Floating platforms offer much more scalability and flexibility and use much less steel. Any size turbine can be accommodated, at any site. “It's just a matter of getting as good of data as you can for a specific location that you're going to install; and use those design tools to do careful and methodical design,” she says.
Unknown future incentives
The decision to scrap or repower would depend on a known unknown: what incentives will future governments offer?
“We don't know what the legislative regimes and support mechanisms are going to be in the 20 years’ time when projects start to come out all of their original design and feed-in tariff and renewable obligations,” explains Roark.
One reason that the US has not been able to develop an offshore wind industry is the lack of policy certainty. Would Europe be able to extend the useful life of wind farms by extending that certainty longer?
“Europe supplies national policy certainty for the long term,” says Element Power COO Mike O’Neill.
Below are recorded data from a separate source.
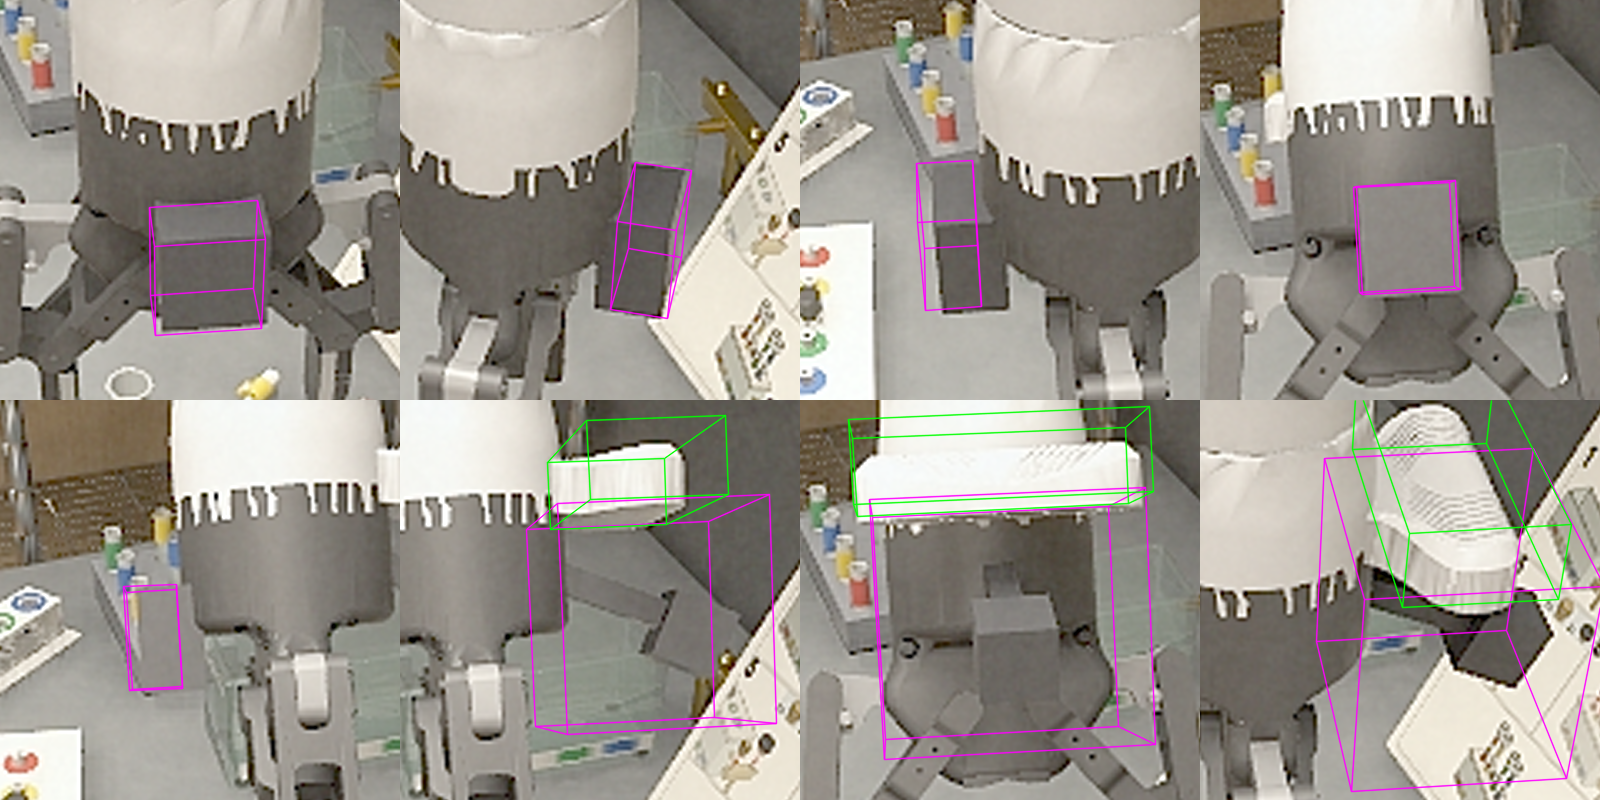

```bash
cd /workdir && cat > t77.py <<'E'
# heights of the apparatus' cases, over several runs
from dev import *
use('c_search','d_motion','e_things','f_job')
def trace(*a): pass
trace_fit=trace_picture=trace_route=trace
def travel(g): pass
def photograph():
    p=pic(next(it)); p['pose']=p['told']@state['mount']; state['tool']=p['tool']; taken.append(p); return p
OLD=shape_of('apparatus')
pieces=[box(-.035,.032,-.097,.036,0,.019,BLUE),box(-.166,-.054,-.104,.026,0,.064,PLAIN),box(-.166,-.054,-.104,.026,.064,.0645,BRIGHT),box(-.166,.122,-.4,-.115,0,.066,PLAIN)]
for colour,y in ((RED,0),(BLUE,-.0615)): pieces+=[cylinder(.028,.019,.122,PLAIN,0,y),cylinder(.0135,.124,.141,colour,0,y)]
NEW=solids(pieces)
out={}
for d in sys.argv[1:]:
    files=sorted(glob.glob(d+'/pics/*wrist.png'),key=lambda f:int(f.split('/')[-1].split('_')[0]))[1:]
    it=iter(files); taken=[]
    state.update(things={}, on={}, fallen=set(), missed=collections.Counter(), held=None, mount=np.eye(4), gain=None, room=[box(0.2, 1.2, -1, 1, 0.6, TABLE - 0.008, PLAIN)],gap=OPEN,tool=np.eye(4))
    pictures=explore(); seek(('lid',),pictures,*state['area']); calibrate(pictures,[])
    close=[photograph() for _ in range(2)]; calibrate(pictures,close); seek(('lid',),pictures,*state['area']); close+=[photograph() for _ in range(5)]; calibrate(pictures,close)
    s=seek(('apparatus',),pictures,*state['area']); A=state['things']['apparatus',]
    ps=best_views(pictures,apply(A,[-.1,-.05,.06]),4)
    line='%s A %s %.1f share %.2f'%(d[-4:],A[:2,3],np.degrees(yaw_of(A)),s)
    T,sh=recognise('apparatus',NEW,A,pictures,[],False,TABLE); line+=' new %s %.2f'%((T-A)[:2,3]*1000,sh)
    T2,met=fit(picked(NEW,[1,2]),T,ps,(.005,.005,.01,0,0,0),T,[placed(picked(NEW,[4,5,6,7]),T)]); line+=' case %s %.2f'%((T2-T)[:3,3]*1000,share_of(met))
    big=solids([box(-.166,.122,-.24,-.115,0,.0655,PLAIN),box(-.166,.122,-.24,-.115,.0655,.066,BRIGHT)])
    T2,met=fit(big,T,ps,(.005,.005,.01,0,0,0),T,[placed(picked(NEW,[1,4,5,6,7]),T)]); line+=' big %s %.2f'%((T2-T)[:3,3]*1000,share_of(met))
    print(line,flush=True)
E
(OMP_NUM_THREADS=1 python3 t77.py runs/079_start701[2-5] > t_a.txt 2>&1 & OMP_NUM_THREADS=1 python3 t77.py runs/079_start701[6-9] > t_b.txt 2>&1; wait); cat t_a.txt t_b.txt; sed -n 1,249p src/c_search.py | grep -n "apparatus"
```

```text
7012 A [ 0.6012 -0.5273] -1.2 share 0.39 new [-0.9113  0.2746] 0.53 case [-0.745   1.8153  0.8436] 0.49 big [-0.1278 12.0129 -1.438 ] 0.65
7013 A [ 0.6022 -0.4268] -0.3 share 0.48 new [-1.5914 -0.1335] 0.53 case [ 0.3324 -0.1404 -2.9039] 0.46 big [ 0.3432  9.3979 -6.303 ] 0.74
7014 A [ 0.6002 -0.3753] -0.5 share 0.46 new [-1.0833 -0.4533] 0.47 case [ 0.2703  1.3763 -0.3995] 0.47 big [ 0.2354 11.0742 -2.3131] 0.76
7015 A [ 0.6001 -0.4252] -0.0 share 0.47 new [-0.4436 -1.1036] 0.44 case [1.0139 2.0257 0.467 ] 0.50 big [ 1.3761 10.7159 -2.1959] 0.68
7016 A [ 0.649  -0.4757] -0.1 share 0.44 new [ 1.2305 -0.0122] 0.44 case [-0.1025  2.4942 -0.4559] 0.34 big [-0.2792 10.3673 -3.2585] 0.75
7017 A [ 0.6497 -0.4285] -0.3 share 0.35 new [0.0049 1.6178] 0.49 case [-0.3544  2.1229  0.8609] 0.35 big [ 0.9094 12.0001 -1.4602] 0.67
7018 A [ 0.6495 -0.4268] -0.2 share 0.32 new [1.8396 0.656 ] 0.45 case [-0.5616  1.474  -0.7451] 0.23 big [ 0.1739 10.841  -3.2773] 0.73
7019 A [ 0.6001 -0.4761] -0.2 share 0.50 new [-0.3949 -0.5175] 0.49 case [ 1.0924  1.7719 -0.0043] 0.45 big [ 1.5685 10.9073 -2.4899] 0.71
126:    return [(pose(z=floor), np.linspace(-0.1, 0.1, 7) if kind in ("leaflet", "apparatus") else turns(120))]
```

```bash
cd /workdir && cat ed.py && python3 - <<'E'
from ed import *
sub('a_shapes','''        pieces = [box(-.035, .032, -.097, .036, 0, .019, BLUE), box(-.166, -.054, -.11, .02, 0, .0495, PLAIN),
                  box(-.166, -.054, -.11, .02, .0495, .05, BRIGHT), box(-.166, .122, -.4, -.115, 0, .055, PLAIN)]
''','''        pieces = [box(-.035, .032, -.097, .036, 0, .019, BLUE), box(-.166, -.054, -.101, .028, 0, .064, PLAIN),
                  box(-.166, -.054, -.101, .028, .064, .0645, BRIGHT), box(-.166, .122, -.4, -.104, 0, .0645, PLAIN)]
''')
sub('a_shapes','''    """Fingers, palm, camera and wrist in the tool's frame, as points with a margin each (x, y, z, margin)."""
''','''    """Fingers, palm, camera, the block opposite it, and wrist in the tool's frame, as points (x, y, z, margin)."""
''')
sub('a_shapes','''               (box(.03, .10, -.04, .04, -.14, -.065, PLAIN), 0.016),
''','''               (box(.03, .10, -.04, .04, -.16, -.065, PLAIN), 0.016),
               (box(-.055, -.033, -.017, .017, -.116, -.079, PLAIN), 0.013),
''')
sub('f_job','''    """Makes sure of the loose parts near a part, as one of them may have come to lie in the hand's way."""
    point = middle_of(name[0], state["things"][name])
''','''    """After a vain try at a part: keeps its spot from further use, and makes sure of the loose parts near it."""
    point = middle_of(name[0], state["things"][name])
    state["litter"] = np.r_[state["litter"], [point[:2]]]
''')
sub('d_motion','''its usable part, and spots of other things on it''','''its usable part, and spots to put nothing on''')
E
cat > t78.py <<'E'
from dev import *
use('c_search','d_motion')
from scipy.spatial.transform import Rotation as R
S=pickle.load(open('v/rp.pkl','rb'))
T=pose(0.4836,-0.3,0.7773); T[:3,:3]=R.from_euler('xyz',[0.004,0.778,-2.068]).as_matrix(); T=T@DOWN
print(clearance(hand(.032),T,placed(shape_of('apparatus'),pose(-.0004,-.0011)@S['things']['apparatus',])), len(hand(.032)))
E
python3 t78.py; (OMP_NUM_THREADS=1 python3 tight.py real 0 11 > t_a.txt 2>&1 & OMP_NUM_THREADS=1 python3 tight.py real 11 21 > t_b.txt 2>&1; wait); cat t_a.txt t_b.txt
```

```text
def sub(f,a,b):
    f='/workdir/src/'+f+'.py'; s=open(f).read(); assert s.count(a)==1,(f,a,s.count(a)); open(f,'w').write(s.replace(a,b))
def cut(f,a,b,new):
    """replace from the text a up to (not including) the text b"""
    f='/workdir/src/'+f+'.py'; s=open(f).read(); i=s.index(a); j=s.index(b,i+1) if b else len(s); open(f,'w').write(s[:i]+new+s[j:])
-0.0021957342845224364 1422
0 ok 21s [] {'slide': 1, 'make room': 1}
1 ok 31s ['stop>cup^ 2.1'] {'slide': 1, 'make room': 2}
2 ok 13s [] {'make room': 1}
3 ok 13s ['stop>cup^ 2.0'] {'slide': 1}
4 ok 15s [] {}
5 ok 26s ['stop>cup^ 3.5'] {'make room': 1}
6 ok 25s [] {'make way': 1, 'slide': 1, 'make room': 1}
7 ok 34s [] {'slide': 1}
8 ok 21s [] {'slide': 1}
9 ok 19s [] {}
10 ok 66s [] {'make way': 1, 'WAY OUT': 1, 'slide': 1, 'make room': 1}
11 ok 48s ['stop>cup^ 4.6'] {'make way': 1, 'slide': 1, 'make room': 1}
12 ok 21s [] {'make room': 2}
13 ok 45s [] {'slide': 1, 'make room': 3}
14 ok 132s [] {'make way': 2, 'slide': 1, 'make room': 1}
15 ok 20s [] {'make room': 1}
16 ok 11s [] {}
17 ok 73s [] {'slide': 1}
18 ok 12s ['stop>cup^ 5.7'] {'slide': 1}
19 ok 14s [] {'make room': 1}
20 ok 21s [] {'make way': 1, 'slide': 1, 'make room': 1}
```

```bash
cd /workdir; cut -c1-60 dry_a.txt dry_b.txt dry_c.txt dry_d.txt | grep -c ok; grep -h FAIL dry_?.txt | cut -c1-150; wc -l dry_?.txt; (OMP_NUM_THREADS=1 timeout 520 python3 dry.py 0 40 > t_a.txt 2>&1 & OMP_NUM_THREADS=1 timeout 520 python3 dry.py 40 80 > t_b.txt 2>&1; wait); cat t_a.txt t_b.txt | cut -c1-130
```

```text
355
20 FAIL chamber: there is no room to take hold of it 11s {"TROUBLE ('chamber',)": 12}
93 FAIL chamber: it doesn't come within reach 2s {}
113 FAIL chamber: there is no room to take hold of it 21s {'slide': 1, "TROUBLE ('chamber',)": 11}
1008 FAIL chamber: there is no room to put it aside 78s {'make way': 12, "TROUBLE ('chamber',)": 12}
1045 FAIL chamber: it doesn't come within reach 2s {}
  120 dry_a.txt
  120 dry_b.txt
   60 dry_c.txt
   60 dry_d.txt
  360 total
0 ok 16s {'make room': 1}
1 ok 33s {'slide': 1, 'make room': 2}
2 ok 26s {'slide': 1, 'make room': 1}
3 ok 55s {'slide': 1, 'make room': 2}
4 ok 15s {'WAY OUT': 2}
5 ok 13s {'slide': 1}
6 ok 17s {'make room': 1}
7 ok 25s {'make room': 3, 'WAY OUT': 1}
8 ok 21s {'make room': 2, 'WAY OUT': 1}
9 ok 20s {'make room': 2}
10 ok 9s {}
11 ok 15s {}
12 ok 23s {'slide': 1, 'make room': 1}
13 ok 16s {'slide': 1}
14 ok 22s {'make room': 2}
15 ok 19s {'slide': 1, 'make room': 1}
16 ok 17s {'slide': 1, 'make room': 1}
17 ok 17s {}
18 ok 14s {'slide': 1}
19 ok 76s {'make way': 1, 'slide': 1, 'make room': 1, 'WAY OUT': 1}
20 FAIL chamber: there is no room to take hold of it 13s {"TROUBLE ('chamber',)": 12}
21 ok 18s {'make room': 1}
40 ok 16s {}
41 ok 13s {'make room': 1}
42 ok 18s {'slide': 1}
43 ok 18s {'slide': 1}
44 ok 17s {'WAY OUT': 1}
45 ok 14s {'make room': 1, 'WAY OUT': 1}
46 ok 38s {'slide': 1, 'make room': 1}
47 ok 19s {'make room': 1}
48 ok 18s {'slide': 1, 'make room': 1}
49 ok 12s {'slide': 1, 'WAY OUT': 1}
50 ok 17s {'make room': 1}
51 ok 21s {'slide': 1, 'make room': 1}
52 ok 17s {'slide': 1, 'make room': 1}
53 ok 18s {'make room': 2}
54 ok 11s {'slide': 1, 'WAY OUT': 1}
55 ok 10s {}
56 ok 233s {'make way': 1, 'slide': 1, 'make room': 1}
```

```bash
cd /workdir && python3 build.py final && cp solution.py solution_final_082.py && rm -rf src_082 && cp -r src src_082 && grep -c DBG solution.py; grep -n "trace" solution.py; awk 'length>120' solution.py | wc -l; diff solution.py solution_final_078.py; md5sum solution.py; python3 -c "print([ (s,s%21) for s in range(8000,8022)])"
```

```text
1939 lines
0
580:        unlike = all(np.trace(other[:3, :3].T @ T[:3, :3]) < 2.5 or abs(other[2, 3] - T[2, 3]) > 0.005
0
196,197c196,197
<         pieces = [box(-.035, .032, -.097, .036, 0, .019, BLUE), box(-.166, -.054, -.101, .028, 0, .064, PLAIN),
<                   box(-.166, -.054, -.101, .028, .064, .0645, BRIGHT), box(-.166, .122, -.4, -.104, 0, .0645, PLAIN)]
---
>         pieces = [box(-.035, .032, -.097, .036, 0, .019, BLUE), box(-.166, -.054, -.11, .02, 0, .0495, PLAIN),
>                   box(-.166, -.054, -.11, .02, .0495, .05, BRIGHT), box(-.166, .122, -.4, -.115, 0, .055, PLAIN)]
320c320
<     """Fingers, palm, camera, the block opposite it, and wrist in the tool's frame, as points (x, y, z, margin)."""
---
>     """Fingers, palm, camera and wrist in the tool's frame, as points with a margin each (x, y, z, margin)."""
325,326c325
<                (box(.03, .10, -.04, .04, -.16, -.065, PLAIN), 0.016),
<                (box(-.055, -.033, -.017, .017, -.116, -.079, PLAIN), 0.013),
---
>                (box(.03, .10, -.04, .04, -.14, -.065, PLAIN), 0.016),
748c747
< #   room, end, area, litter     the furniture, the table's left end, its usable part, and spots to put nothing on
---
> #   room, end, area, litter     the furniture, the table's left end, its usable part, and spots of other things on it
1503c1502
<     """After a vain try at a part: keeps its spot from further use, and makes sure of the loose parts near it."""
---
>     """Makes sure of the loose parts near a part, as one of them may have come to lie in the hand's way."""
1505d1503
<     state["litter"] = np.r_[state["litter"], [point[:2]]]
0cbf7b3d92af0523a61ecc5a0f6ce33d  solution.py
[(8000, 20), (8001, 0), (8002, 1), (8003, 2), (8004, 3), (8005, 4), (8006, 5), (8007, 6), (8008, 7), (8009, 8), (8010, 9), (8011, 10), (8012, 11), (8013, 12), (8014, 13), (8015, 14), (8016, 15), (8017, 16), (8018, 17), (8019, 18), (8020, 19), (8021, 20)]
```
“But in the next couple of years, we’ll have to start thinking beyond 2020, because projects take a long time to develop. The whole purpose of the government policy is to provide security and stability for investors, but in the meantime it’s a good foundation on which to invest,” he says.
Depending on unknown factors now, repowering may not make economic sense at that future time. With the first 15 years of offshore wind generating data on wear and tear, you'll be able to look at trends across that time and extrapolate the probability for fatigue. But again, it will come down to the incentive regime at that time.
The question will be: Is it worth me spending $1m for example to replace this set of bearings or pieces of equipment if I'm going to get only $1.5m in revenue under a new regime?
Another unknown is future owners’ interests. Where a developer might not see the scrap value of copper in old cables, the trend is towards larger and larger financial structures, and a bank that knows nothing about developing projects, and owns the farm in 20 years, might.
At a certain point, offshore turbine design will stabilise, reach maximum height and optimum design. The big corporate OEMs including Siemens, Vestas and GE will have refined the engineering that originated with more haphazard beginnings on Danish farmland.
Once the engineering stabilises, as it has in more established industries, it is likely that old offshore wind farms will become more recyclable. But for now, for the rapidly evolving offshore wind industry, there are too many unknowns for it to be a certain prediction.
That is why dialogue about a ‘beyond 2020’ energy policy foundation in active offshore wind markets should be under discussion at the very least starting in 2015. Because as everyone knows, time flies and 2020 will be here before we know it, with the same questions remaining unanswered, which is not advantageous for the wind sector or its investors.